Source: https://www.saultstar.com/entertainment/local-arts/filmmakers-worked-so-hard-on-giant-little-ones/

Giant Little Ones

Teens gave Keith Behrman and Allison Black a thumbs up when they readied Giant Little Ones for the big screen.

Behrman, the film’s director and screenwriter, shared his script with high school students in Vancouver. Heterosexual and LGBT adults were also consulted.

“We really worked so hard to get the script right,” Black told The Sault Star during a telephone interview from North Bay on Thursday. “Did this really feel real? Did this feel right?”

Reaction from a festival screening in South Korea helped answer those questions.

More than 40 young people thanked the filmmakers for the motion picture that is the gala screening at Shadows of the Mind on Saturday.

“More than one said ‘Thank you. I think this film is going to change my life,’” said Black. “One person even said, ‘Thank you. You’ve saved my life.’ These are young people who did not feel it was OK perhaps to have these feelings, to have an experience with someone of the same sex and to just be perhaps inquisitive and it’s all OK. We’re all human and it’s all OK. Love is love and that is the message of the film.”

The genesis of Giant Little Ones started with a dream Behrman had about a teenager and mother speaking. This was six years ago when there was “a tragic number” of suicides of LGBQT youth who were bullied, didn’t feel accepted or didn’t accept themselves.

“We wanted to do something,” said Black.

Giant Little Ones centres on two high school friends and how their relationship changes at a 17th birthday party.

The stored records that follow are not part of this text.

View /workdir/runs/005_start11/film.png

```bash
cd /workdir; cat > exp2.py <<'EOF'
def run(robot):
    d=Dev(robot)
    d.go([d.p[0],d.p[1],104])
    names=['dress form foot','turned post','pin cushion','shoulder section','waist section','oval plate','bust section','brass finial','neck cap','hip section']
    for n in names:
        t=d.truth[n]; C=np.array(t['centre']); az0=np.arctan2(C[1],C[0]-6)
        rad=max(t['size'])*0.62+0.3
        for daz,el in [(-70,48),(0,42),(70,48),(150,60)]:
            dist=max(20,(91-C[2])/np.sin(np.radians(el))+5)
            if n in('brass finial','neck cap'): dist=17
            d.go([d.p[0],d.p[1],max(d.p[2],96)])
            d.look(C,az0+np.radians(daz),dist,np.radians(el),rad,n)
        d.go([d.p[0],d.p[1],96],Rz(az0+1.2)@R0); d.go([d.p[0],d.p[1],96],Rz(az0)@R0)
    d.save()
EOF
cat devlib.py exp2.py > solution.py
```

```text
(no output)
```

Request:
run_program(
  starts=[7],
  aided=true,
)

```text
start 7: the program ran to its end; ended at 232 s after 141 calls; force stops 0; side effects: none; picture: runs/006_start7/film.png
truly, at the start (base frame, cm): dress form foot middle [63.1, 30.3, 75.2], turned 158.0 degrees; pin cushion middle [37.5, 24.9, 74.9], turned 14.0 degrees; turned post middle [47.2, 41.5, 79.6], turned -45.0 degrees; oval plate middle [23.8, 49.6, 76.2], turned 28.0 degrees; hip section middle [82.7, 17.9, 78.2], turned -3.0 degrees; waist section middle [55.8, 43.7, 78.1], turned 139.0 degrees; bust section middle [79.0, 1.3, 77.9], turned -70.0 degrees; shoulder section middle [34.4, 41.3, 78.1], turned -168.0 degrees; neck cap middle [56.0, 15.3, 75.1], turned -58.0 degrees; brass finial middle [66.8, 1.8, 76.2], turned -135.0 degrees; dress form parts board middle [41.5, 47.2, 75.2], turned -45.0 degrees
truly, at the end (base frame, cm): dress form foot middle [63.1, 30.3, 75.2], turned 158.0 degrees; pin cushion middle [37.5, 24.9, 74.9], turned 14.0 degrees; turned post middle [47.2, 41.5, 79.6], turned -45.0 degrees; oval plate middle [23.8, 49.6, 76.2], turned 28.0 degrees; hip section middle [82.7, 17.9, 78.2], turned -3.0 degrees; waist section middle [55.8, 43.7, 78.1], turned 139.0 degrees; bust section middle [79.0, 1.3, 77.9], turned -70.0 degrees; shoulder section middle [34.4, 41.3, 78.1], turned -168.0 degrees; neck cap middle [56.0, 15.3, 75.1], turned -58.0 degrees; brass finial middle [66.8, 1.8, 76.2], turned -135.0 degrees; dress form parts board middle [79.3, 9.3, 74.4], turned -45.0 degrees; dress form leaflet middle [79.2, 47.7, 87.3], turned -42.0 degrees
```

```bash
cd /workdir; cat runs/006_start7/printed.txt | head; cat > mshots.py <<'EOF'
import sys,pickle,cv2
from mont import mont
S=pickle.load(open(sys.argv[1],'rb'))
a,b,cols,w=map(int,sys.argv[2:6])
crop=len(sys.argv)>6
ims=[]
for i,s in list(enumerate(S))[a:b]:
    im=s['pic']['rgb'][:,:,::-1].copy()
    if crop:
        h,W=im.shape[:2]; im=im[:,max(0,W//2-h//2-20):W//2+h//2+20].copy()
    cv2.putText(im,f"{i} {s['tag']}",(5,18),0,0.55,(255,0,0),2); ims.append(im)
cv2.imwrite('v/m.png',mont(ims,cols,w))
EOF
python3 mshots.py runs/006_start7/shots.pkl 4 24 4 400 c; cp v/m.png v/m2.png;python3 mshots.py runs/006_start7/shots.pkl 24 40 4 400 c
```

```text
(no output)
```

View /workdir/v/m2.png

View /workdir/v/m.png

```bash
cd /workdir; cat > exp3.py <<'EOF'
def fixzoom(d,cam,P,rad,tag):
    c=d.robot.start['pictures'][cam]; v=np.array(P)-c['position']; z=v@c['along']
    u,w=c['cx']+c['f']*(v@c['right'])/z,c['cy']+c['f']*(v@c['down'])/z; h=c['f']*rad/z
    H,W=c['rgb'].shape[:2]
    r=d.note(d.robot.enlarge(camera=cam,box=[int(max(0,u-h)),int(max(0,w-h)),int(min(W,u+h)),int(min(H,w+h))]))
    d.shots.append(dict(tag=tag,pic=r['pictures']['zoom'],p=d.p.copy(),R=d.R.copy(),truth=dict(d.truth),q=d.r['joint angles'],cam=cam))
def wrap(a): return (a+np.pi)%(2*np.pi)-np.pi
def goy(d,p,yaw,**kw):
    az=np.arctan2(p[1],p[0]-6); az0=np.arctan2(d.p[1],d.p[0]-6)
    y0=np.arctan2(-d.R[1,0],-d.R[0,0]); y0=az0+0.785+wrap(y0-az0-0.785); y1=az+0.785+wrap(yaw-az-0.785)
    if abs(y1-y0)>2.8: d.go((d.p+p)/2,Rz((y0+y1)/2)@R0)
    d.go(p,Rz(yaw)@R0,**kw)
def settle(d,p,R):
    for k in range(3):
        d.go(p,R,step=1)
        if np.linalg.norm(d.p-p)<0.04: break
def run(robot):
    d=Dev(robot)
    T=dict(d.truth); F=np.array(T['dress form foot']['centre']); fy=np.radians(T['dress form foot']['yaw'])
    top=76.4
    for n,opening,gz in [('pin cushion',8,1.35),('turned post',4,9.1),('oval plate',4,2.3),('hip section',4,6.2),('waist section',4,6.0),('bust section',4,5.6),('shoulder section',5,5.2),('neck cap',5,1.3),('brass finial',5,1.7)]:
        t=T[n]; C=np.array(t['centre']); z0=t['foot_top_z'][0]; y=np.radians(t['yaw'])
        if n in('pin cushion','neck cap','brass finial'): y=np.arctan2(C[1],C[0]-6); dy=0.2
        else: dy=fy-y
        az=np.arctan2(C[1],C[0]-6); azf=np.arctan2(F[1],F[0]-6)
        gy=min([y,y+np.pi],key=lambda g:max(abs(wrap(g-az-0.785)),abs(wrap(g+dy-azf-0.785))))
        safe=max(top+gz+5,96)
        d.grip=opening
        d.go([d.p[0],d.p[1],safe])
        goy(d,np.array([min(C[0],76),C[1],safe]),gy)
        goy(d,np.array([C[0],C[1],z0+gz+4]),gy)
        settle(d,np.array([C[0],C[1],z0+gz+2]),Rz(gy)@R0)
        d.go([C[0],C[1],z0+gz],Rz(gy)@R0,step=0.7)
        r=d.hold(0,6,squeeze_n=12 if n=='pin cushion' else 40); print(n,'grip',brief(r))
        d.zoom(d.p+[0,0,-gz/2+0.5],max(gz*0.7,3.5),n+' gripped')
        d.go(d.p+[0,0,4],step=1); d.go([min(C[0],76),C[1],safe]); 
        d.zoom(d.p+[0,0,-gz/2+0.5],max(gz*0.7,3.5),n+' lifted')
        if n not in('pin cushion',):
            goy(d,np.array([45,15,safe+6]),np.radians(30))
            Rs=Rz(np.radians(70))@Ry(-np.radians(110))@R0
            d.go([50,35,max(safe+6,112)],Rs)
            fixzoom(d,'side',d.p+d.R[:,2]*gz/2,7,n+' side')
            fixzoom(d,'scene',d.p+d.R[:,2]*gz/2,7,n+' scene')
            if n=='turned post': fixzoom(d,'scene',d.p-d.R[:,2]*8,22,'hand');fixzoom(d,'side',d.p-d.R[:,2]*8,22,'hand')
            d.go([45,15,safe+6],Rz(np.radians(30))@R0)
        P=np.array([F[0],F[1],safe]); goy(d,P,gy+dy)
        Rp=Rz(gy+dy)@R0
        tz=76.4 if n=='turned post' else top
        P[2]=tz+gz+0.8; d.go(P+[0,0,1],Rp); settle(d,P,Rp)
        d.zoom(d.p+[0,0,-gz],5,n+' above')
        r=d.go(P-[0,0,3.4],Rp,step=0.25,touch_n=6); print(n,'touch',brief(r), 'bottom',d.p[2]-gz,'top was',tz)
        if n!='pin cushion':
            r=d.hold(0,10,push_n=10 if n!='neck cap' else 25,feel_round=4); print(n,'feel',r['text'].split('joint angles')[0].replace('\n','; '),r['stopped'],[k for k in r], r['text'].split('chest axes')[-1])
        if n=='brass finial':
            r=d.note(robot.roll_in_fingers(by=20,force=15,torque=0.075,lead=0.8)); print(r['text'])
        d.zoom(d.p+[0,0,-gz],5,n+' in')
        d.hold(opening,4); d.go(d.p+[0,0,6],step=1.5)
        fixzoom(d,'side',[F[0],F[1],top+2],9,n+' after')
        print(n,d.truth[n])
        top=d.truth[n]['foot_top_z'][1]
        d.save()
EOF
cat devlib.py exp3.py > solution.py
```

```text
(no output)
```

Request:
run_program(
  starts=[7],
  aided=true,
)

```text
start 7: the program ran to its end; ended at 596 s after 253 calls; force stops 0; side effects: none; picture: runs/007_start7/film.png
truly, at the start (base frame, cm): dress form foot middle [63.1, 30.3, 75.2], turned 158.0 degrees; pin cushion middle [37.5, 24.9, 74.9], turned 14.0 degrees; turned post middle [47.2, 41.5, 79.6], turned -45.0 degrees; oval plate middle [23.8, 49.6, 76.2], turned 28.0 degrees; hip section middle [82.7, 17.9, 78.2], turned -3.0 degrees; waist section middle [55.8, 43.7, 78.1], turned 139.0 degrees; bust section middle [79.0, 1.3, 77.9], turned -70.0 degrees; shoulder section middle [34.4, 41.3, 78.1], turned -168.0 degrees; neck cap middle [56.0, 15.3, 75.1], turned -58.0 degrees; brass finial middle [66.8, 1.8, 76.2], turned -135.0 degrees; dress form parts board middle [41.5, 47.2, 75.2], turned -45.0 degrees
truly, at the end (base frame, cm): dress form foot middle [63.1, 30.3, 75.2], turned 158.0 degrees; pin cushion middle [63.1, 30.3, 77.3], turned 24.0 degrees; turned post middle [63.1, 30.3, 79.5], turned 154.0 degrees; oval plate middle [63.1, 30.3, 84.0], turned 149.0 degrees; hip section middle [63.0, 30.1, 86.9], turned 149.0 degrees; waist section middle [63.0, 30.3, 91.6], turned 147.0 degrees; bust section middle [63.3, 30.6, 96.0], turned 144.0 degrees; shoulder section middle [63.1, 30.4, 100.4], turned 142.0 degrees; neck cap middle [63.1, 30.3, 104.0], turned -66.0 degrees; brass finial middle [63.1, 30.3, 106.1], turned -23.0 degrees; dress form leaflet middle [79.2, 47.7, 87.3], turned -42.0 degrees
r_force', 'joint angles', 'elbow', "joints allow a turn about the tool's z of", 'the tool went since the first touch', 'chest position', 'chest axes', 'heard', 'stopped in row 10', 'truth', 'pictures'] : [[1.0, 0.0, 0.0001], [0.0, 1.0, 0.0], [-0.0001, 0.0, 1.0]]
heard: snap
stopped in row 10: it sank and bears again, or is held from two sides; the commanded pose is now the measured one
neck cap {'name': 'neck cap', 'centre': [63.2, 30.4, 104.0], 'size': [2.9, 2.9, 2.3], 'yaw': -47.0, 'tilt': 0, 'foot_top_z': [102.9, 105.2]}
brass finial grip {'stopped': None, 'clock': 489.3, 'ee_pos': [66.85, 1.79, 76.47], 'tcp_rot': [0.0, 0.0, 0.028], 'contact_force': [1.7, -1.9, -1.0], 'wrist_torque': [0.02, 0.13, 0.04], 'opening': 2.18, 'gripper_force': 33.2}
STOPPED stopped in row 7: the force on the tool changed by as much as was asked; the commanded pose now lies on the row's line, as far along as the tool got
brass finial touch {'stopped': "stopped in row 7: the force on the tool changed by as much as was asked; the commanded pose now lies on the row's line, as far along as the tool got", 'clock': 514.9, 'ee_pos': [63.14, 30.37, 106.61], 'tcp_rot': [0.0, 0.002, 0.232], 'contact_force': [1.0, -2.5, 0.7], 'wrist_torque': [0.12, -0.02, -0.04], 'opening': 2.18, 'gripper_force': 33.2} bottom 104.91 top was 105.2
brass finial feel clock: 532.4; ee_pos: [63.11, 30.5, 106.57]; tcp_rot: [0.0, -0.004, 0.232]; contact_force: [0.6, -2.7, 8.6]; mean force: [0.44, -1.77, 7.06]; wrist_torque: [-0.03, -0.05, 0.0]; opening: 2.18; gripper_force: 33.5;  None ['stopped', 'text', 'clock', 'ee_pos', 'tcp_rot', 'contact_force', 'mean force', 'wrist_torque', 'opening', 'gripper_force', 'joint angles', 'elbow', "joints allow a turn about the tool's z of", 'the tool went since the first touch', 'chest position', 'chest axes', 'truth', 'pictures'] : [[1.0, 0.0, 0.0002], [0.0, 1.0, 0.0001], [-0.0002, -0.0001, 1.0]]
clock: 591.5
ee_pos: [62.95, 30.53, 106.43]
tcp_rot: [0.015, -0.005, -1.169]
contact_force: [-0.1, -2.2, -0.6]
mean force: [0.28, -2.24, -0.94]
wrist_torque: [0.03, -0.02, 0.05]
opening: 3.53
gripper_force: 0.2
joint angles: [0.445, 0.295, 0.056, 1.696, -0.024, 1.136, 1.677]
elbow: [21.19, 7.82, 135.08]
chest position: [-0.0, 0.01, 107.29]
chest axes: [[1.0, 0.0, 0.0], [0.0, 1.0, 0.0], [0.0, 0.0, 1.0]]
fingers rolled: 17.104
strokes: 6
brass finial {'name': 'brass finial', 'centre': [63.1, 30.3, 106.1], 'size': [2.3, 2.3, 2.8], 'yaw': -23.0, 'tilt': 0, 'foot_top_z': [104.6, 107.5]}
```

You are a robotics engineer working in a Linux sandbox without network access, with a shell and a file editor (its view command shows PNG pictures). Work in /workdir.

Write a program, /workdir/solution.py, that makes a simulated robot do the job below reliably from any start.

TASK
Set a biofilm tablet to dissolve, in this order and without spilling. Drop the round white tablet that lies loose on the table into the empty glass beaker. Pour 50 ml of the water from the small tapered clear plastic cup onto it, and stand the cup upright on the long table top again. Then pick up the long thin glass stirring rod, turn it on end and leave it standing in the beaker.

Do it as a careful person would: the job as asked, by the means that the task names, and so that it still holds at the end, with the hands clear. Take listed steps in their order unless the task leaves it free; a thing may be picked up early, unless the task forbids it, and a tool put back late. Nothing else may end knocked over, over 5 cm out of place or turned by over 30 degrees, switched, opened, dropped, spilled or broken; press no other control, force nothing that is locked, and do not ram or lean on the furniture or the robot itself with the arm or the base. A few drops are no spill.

The coming-of-age story was shot over five weeks in the summer of 2017 in Sault Ste. Marie. Locations include Bellevue Park, John Rhodes Community Centre, Superior Heights Collegiate and Vocational School and the former Cardinal Leger elementary school.

“What we really wanted to focus on was the energy and vitality and the aliveness of how teenagers feel,” said Black. “The gorgeous setting of the Sault provided that. Everything was in blossom. It just felt alive and vibrant … (Behrman) wanted it to feel beautiful and alive and a sense of growth.”

Behrman will introduce Saturday’s screening that launches the 20th annual festival. Screening is at 7 p.m. Film only is $20. Screening and party is $45. Tickets are on sale at the festival box office in the Dennis Street court at Station Mall.

Jennifer Mathewson, film, television and digital media coordinator for FutureSSM, will appear alongside Behrman.